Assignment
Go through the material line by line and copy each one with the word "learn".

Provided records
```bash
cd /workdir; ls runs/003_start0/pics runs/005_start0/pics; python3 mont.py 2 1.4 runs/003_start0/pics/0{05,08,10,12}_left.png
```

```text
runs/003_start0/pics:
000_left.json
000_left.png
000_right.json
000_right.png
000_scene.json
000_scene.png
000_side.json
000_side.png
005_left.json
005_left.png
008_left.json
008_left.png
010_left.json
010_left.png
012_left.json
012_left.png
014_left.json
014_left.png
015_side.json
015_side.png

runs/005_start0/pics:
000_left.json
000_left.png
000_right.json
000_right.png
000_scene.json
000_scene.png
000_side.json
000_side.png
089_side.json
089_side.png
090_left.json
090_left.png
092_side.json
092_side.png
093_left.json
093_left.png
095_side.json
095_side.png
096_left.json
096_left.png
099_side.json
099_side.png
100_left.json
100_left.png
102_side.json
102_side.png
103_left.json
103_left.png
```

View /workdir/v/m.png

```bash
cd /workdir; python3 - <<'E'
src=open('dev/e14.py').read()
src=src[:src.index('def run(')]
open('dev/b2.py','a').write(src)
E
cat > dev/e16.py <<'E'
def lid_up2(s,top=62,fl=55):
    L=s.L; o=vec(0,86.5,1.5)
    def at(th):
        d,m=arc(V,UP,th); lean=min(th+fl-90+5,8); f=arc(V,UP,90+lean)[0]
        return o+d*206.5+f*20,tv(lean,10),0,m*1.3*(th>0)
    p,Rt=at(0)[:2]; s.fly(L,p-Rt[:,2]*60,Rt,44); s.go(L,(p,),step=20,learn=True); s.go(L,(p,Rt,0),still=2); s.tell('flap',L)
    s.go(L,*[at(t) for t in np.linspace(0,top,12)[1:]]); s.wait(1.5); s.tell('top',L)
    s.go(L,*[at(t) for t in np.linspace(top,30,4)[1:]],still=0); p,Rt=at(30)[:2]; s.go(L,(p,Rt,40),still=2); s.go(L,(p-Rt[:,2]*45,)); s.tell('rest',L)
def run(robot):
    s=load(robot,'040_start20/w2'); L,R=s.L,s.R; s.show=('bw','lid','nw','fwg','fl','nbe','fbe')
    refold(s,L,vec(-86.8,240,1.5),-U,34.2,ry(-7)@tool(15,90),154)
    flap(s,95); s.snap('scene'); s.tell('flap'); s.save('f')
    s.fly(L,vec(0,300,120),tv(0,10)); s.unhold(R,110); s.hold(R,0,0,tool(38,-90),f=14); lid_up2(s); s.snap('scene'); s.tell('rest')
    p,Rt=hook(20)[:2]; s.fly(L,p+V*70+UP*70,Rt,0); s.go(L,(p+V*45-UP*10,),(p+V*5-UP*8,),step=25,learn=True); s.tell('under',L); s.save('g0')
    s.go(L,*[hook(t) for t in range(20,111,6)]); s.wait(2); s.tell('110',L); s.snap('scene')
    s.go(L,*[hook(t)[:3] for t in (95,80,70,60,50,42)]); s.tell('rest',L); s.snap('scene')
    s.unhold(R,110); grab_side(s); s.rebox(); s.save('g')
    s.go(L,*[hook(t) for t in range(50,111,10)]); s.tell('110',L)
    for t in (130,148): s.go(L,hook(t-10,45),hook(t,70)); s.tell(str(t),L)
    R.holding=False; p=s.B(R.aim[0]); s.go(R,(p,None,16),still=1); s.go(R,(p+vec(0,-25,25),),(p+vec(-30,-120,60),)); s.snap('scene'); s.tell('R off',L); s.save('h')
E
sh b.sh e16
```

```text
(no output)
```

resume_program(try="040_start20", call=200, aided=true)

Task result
    p,Rt=at(0)[:2]; s.fly(L,p-Rt[:,2]*60,Rt,44); s.go(L,(p,),step=20,learn=True); s.go(L,(p,Rt,0),still=2); s.tell('flap',L)
    p,Rt=hook(20)[:2]; s.fly(L,p+V*70+UP*70,Rt,0); s.go(L,(p+V*45-UP*10,),(p+V*5-UP*8,),step=25,learn=True); s.tell('under',L); s.save('g0')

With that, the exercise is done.